The mall food court is dead by nine. Everyone still
at the mall is in a store shopping, or trying to look like they’re
shopping. The teenagers are biding their time until the security
guard asks them to leave.
I’m in the food court because I don’t have
anywhere to be, and I definitely don’t have anything to buy. I’m
sitting in a booth with my phone out. The screen is off and I’m
watching girls from under the brim of my hat. There’s a beautiful
black girl with natural hair that works at Subway, and a cute girl
with crooked teeth at Orange Julius.
The only girls worth checking out at the mall
are the ones working here. I want a 20-something like me. Someone
who’s out of college and used to the idea of being into girls. I’m
done with the giggly, squeamish ones. I want a girl who wants to
fuck.
Truthfully, I can get a quarter of what I
want just by staring at a girl. Because sex isn’t about orgasms. I
don’t know why everyone thinks that. I don’t really care about
orgasms. If you want to come hard, do it at home, alone, with your
fingers.
People talk about “wanting to get off” but if
someone’s looking for a hook up, it’s not because they want to
come. People go looking for sex because they want sex.

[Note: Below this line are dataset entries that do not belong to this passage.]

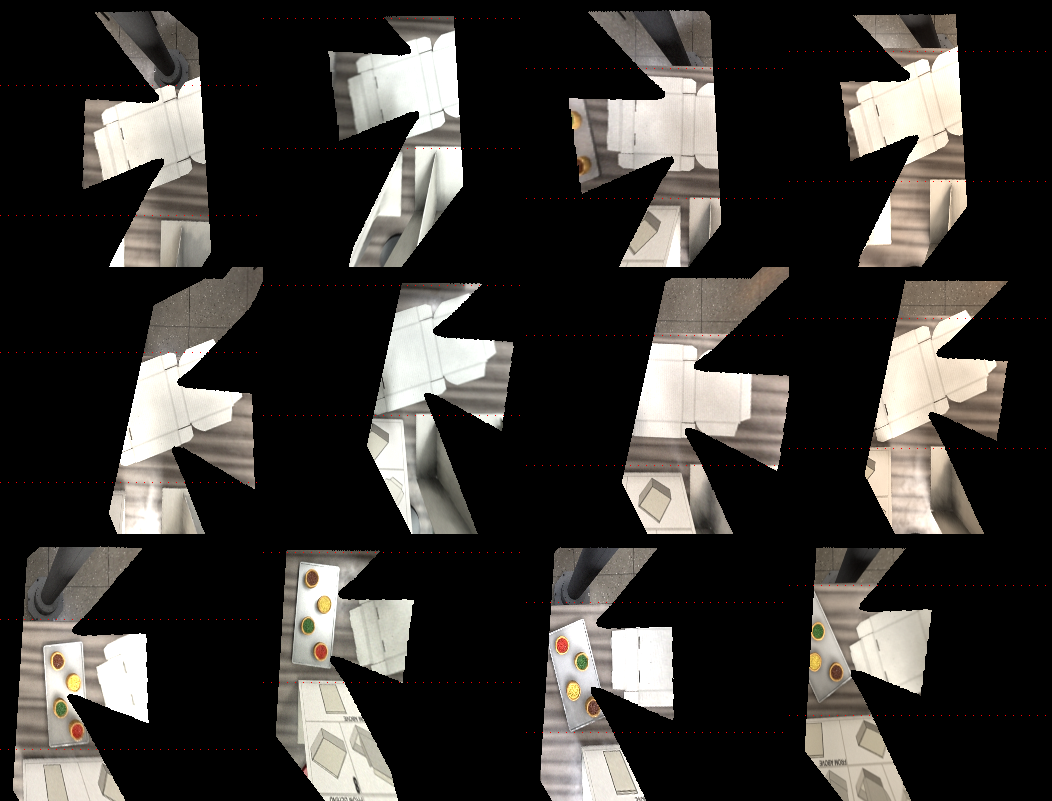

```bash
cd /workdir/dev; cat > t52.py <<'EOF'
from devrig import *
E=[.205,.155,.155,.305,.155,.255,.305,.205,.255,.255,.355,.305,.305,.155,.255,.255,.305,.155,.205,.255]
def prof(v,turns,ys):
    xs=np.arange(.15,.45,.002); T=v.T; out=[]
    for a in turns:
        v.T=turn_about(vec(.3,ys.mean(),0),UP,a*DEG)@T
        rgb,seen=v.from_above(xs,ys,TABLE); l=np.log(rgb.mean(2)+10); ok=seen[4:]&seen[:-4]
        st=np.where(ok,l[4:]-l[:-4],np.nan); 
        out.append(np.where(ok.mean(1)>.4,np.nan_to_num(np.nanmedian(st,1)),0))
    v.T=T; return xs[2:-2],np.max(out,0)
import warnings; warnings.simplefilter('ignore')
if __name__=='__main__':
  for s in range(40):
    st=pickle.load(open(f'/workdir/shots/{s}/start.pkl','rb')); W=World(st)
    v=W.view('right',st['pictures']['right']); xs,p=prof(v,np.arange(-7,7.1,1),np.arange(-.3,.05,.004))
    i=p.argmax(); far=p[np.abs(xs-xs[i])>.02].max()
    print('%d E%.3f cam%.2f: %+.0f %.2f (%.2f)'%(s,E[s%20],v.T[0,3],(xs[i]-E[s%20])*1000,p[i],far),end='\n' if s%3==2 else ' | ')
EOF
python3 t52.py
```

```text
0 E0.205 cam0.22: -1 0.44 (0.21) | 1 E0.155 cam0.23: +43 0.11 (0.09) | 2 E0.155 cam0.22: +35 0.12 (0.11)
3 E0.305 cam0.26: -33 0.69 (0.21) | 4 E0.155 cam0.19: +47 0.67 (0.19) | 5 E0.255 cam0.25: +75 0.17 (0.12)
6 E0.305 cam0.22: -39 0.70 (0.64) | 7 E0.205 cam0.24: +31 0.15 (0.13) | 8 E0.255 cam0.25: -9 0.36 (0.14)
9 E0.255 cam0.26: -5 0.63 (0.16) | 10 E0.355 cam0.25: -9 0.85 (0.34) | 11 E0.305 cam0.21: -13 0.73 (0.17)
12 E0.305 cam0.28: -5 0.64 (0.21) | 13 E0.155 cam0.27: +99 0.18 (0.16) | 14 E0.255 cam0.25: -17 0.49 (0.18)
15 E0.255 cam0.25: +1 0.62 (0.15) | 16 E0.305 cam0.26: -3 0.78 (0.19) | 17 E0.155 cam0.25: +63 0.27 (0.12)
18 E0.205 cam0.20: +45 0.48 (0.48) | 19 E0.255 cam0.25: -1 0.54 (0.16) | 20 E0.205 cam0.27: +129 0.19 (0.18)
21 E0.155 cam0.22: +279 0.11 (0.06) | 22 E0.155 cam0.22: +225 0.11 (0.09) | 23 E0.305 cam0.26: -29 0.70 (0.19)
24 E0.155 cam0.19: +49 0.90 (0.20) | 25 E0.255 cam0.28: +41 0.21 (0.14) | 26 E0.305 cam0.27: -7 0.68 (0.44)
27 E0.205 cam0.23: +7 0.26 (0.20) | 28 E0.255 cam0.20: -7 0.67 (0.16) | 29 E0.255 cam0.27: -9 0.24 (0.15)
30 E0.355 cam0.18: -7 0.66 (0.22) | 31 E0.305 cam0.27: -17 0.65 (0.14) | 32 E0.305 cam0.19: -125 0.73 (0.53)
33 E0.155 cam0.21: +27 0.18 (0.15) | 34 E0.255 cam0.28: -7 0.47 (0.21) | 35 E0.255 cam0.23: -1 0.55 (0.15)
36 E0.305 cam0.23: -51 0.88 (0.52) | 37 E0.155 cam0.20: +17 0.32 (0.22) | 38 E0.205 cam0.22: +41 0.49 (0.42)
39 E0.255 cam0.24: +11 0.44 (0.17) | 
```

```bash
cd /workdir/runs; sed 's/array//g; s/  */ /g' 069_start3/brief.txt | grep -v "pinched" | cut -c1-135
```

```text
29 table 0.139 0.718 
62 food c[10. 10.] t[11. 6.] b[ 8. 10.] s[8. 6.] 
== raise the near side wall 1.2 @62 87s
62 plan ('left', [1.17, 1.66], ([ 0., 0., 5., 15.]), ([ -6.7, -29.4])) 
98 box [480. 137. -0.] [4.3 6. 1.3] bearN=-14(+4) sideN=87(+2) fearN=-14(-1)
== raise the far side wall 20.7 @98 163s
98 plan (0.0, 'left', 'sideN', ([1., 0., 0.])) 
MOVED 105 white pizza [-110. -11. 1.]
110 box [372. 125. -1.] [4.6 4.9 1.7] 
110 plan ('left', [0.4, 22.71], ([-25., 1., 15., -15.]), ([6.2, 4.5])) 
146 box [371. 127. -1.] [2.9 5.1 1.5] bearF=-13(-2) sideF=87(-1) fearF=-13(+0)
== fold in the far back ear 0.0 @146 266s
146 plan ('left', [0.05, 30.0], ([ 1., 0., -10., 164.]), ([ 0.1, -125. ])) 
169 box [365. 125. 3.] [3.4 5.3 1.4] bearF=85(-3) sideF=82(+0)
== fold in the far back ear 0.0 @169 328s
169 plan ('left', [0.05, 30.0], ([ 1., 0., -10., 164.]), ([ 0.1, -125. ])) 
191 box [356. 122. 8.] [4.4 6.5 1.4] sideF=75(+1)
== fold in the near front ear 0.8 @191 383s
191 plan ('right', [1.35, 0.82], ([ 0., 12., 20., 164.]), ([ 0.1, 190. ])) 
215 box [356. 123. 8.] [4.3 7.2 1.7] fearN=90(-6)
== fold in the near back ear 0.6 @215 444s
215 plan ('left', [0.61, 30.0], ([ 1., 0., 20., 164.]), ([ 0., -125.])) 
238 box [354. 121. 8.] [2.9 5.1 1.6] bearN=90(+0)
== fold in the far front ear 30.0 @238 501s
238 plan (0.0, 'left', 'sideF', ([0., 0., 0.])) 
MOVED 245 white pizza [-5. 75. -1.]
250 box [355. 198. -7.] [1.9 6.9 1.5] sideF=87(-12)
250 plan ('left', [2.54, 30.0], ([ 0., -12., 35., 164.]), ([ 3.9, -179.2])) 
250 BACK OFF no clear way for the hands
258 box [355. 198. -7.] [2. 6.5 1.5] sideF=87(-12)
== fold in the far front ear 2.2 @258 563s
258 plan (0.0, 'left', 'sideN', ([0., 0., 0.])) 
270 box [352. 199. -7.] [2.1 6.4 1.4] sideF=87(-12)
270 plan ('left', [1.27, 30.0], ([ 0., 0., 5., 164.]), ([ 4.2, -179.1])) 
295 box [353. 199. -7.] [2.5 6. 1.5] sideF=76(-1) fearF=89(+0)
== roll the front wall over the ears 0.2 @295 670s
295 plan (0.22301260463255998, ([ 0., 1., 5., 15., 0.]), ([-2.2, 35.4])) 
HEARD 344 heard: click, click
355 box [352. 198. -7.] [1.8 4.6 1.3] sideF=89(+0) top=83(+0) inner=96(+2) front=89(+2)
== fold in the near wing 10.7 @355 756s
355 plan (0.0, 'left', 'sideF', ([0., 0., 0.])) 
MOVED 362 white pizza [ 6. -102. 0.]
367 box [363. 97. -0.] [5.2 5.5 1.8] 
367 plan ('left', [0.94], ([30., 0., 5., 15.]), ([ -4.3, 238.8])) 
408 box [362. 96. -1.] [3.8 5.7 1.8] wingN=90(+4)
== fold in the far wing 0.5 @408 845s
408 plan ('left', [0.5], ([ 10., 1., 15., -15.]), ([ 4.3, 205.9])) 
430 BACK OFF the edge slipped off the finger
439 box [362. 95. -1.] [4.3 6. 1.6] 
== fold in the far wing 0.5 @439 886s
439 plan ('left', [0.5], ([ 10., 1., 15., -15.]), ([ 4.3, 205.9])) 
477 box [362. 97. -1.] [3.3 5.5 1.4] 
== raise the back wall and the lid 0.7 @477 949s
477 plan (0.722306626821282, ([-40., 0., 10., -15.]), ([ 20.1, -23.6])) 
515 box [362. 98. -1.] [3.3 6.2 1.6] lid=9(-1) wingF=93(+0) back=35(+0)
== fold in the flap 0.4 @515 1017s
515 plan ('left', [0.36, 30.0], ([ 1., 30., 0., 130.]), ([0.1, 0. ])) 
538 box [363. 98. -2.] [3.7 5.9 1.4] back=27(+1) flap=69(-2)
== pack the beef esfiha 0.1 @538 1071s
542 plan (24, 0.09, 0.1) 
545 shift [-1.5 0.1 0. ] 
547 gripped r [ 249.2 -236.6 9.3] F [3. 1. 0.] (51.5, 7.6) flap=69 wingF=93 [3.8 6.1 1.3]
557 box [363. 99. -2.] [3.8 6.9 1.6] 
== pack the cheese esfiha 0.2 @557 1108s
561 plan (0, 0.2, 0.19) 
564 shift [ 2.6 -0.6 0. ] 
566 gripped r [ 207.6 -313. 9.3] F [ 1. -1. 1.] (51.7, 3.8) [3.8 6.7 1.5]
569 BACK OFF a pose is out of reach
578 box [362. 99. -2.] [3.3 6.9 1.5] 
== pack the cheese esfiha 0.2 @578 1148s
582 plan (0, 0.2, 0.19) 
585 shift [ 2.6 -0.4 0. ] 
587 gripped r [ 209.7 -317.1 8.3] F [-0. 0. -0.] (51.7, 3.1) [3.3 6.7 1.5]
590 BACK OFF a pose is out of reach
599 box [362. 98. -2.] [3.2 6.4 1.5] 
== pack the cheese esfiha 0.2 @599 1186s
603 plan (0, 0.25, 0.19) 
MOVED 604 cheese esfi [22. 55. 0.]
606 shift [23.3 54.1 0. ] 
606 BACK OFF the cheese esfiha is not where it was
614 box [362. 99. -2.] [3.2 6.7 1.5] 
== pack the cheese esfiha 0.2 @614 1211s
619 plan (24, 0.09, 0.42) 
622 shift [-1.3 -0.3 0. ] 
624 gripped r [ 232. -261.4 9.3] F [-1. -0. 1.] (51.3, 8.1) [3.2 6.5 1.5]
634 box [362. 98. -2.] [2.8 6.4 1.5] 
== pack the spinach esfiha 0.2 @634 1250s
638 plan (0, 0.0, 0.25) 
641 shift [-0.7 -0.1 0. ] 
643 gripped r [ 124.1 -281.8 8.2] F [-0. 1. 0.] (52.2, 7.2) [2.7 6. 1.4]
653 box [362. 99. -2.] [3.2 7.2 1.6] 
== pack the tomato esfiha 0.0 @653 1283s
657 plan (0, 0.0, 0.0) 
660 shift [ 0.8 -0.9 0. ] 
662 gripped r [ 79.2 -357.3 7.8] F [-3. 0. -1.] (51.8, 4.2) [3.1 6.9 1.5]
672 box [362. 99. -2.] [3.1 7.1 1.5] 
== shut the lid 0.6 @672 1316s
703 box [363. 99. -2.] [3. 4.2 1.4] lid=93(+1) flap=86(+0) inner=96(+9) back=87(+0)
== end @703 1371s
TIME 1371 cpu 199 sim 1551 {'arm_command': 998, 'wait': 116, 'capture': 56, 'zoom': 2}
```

And what the fuck is sex? This fragile,
violent thing. So obvious in our heads, so ambiguous in reality.
Full of vulnerable highs and anxious lows. Why would anyone ever
want that? What is the point of sex outside relationships? If it’s
not to strengthen some bond, to trust, to share, to love. If it’s
just to get off, then it’s just a few defenseless hours wrapped up
in another person’s arms. A dangerous surrender, with little
gained.
It’s all the hope and fear, the ‘how is this
possible’ head shaking, of connecting with another person, that
goes out like a match as soon as you stop. Sex alone doesn’t lead
to anything. Except maybe more sex, if it’s good. Because sex
doesn’t require presence. At its best, it’s an out of body
experience where pleasure is driving and you’re just along for the
ride.
So why would anyone ever, ever, ever want a
hook up?
I don’t know. But I want one. It’s like I
think it’ll be shiny and new this time, not awkward and difficult
to steer, like it always is.
I feel the want behind my ribs as I stare at
this girl from across the food court. A pretty brunette with skinny
legs that knock together at the knee. She’s sweeping the floor.
When she turns my way, our eyes meet. She flinches away. No one
ever stares back like I stare at them.
I’ll be thinking about one of these food
court girls next time I come. With my fingers. Alone. At home.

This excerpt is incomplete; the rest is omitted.